Hasta hace tres o cuatro años, no me gustaban las procesiones de Semana Santa. Sentía respeto por su significado religioso y cultural, pero no las entendía: ni las castellanas, que me dejaron frío, ni la madrugá sevillana, que me produjo jaqueca. Pasé del respeto a la defensa cuando el discurso dominante empezó a acusarlas de atentar contra la pluralidad religiosa y el Estado laico o a pintarlas como un molesto botellón místico. Pero las defendía porque los argumentos en contra me parecían insidiosos.
Luego caí en la cuenta de que quienes recibieron a Jesús con hosannas y ramos el domingo no fueron los mismos que lo crucificaron el viernes. Los del domingo le acompañaban desde Galilea y le conocían, le habían escuchado lo de amar a los enemigos y poner la otra mejilla, le habían visto curar enfermos y perdonar pecadoras, habían sido testigos de su risa, de su llanto, de su sed. Habían sentido su mirada y la habían seguido. Estarían entre la turba que el viernes prefirió a Barrabás y pidió la crucifixión de Jesús, pero eran minoría: Jesús apenas había predicado en Jerusalén y, además, la ciudad estaba repleta de judíos procedentes de todo el mundo. Esos fueron los que, manipulados por el poder religioso y ante la cobardía del político, sin conocerlo, gritaron: ¡Crucifícale!
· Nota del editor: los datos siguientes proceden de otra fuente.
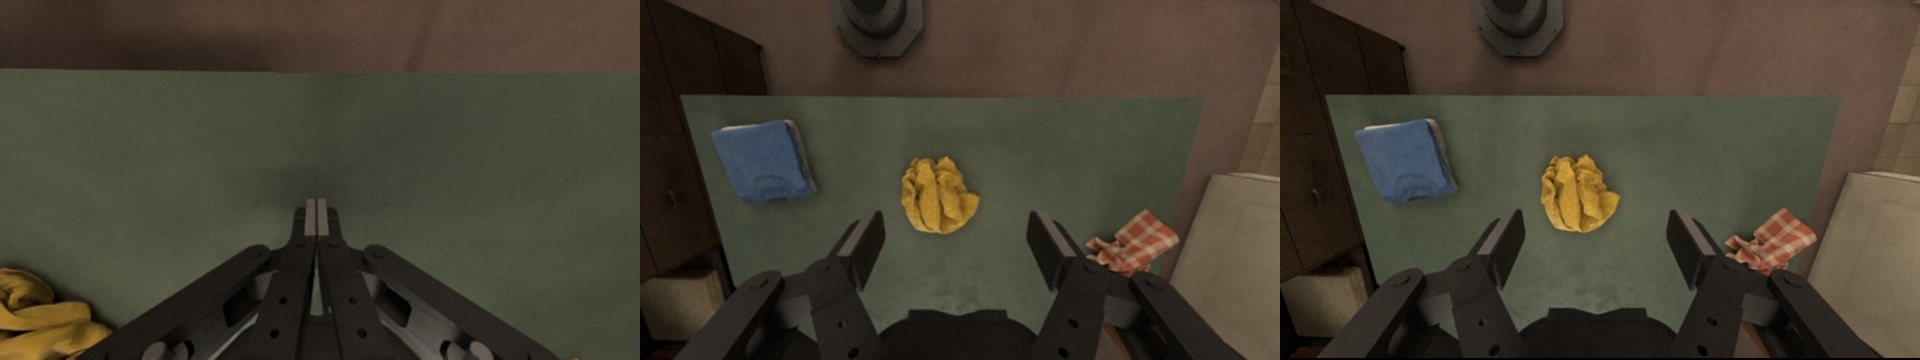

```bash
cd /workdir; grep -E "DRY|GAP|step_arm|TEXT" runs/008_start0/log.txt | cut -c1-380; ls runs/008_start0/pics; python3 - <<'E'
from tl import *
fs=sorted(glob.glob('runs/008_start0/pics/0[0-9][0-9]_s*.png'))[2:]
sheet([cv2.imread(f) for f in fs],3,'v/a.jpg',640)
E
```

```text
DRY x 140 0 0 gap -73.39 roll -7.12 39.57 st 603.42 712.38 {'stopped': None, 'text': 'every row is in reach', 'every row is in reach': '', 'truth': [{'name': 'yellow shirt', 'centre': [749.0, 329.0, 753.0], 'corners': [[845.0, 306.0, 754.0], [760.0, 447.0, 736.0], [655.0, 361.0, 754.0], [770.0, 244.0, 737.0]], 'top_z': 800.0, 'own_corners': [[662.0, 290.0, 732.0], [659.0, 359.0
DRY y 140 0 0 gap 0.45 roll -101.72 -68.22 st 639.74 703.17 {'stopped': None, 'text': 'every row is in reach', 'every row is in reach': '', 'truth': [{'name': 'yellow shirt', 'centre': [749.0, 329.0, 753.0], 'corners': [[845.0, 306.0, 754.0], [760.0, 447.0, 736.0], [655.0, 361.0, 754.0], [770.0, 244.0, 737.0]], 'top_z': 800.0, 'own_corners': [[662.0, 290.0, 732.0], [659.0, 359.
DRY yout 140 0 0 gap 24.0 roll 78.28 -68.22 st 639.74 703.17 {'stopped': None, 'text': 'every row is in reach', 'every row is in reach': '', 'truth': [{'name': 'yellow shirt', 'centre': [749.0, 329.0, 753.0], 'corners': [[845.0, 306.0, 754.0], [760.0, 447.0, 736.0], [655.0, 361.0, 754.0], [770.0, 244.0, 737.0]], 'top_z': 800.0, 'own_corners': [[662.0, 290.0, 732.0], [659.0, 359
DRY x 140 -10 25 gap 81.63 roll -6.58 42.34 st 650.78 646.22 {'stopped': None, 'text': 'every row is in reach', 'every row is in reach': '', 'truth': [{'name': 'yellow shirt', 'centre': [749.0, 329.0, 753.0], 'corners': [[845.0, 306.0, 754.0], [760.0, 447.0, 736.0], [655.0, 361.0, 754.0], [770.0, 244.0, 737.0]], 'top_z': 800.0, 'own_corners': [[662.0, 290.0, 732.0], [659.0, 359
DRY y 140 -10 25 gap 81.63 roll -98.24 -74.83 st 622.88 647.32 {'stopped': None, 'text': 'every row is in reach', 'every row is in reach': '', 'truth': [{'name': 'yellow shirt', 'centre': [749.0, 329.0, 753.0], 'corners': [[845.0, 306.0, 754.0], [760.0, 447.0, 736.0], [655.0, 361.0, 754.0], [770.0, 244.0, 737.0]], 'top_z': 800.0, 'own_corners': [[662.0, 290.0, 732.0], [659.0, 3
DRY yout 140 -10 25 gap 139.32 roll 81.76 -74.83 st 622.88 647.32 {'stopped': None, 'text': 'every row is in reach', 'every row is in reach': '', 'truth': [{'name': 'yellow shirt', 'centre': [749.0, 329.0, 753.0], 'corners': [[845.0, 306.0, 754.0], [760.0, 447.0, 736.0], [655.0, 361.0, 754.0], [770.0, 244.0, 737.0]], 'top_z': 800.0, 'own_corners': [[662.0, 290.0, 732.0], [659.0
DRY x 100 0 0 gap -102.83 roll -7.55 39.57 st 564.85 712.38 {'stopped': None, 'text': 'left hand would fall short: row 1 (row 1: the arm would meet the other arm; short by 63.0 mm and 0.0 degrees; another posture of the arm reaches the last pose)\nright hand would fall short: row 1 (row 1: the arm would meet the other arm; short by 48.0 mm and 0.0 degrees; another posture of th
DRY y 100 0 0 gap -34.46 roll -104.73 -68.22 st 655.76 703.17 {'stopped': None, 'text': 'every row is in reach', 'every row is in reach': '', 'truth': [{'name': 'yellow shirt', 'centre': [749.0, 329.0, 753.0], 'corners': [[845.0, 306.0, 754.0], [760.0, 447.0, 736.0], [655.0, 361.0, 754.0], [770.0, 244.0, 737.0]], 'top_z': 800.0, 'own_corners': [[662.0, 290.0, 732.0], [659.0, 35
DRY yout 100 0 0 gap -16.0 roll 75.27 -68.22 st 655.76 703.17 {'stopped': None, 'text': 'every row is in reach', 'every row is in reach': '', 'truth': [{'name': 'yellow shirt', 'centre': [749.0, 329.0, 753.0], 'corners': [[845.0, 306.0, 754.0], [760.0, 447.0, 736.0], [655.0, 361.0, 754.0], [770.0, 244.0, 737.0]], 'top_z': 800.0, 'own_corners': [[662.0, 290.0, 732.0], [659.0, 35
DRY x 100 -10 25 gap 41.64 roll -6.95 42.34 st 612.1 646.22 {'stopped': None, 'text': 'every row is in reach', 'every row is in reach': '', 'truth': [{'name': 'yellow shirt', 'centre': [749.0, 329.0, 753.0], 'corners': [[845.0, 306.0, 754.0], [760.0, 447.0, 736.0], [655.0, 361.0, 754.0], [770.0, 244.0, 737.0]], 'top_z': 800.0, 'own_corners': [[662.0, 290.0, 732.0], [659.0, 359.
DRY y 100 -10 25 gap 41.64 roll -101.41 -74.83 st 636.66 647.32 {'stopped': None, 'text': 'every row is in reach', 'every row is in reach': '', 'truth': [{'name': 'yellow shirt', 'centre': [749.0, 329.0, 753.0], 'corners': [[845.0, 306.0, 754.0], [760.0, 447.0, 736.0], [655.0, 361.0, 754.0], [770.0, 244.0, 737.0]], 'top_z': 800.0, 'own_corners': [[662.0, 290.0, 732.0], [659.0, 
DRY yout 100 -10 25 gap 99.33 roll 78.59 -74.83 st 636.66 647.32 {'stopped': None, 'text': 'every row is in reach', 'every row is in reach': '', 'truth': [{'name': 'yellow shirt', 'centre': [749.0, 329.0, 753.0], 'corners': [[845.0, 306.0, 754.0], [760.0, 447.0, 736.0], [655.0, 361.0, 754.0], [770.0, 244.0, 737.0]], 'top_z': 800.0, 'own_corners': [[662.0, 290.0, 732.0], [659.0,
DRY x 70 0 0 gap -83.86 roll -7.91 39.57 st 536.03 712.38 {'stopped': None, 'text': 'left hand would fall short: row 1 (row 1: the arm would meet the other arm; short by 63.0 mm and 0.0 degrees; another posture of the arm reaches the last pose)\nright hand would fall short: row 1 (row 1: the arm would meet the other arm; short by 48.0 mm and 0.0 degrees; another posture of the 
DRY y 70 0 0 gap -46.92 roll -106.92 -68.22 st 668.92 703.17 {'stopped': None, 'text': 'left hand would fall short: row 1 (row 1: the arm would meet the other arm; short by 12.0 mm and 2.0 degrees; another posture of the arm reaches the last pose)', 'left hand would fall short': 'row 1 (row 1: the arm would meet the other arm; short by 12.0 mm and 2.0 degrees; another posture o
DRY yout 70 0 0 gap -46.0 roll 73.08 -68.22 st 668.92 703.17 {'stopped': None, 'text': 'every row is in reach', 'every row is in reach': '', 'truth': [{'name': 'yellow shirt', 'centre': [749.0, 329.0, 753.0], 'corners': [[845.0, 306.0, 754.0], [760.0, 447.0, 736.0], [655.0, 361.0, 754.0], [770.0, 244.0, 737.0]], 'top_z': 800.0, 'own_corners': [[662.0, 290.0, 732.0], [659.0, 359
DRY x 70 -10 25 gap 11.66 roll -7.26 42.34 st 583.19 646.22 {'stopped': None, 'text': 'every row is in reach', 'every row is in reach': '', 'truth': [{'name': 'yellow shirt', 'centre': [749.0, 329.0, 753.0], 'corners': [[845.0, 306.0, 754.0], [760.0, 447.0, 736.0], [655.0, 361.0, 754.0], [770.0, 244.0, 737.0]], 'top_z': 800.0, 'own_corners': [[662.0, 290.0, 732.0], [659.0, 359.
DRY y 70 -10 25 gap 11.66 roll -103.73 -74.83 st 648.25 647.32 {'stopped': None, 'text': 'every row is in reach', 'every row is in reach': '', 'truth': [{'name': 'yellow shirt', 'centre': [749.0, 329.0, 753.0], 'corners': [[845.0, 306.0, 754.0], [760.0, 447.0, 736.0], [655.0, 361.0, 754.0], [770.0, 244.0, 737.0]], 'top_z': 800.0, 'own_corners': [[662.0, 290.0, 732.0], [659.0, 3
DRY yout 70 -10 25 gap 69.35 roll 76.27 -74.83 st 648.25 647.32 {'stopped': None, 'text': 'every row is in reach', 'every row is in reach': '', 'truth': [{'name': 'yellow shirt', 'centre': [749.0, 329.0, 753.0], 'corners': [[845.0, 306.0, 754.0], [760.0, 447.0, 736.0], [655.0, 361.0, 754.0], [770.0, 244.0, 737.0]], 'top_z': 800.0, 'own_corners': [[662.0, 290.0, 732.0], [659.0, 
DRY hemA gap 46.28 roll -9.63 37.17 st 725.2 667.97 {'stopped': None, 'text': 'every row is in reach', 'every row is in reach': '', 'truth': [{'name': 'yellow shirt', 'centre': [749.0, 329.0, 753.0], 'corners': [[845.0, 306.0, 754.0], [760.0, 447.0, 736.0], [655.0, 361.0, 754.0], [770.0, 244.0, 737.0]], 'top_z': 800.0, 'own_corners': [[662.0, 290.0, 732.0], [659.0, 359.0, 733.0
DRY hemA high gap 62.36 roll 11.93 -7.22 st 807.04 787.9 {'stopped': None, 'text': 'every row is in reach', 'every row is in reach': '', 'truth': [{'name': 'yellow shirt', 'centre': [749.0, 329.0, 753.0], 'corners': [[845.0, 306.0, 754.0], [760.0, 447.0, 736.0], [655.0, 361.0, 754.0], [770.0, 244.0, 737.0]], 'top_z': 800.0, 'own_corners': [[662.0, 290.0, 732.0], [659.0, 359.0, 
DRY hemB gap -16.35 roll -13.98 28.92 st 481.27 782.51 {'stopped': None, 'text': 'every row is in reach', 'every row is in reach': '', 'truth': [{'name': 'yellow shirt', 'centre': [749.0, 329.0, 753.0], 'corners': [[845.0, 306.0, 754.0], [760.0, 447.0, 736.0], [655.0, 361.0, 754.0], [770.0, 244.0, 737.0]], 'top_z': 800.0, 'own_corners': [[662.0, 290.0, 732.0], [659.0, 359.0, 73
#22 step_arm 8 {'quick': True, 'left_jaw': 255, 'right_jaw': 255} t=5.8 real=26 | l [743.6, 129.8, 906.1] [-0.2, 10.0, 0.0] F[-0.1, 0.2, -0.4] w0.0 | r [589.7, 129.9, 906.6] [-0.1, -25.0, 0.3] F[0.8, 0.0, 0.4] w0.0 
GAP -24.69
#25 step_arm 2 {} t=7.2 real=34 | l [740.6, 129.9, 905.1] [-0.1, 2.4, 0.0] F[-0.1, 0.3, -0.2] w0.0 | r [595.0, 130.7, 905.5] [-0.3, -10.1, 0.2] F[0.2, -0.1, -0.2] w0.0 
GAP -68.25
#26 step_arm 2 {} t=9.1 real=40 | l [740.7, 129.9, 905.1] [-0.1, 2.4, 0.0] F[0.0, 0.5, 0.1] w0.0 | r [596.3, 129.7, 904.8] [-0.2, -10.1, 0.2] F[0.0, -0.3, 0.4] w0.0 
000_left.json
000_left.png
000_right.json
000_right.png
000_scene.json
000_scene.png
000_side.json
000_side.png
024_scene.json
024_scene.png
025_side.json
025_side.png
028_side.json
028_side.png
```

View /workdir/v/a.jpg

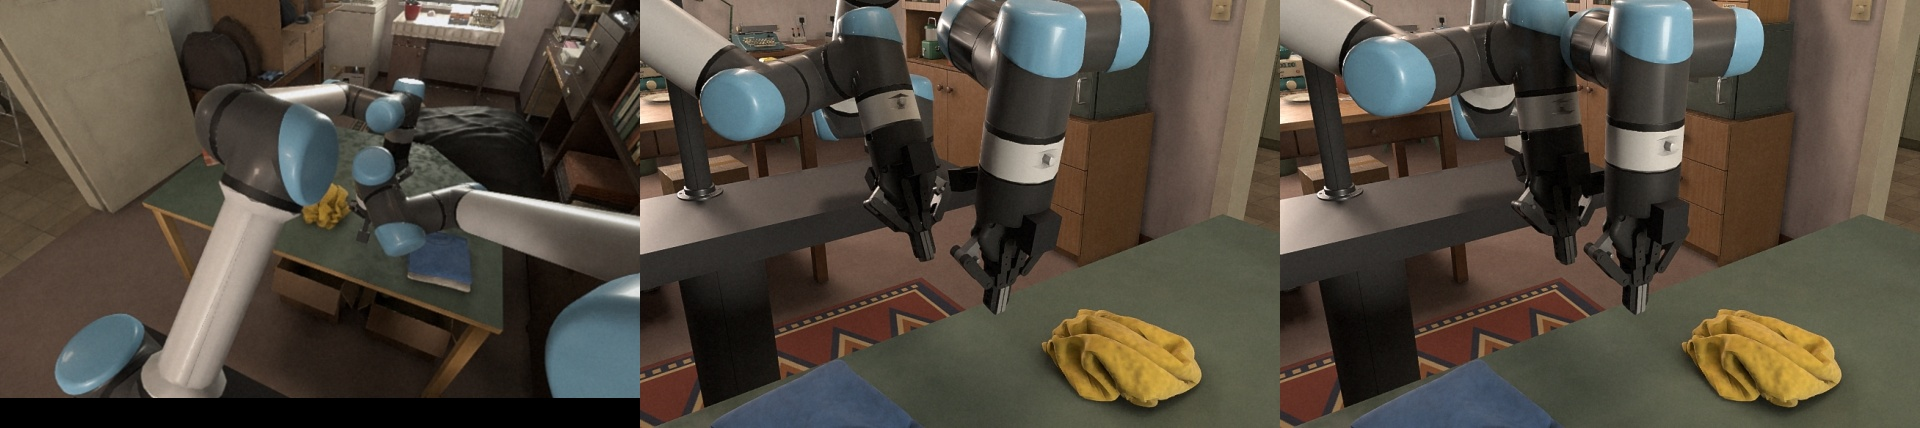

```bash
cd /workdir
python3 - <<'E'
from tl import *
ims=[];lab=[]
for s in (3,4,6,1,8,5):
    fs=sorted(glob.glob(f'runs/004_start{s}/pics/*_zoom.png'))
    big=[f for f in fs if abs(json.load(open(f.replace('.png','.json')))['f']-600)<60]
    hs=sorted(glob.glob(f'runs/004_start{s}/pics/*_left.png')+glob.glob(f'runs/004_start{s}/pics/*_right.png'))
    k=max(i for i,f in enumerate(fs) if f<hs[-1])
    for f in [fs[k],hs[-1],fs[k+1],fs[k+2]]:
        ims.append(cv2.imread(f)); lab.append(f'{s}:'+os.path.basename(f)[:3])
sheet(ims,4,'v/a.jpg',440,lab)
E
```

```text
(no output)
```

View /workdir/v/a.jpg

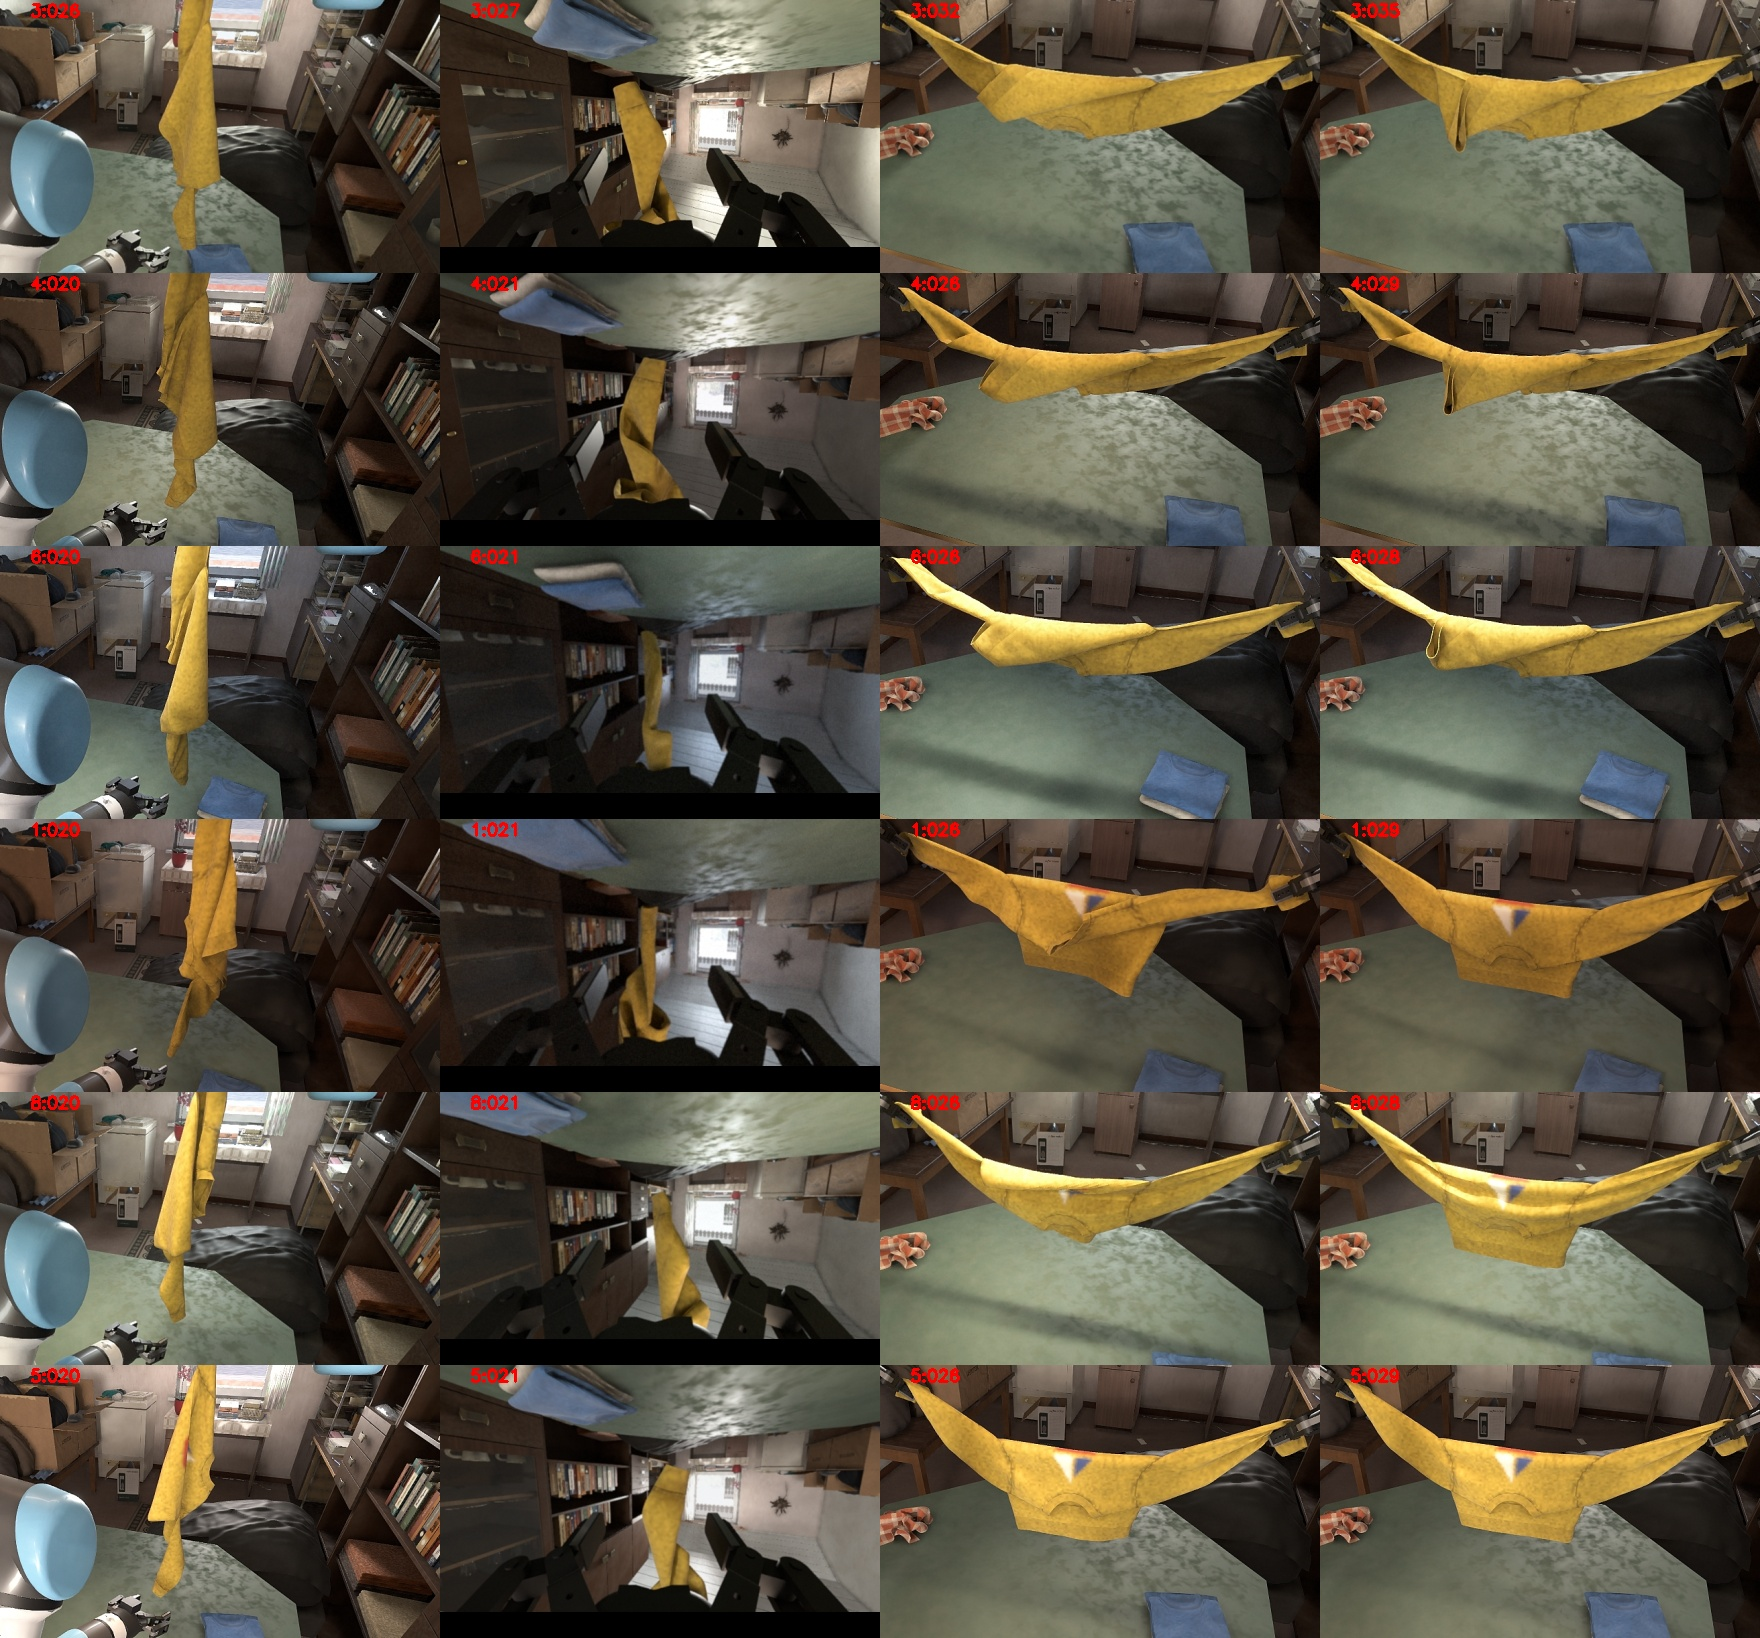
Después, sus amigos asistieron con dolor indescriptible a la primera procesión, la que terminó en el Calvario, la que las de ahora recuerdan. Cuando pasa una, me meto en la piel de aquella minoría absoluta aplastada por una muchedumbre que, sintiéndose justa, insultaba y escupía al más amable de los hombres. Y entiendo algo.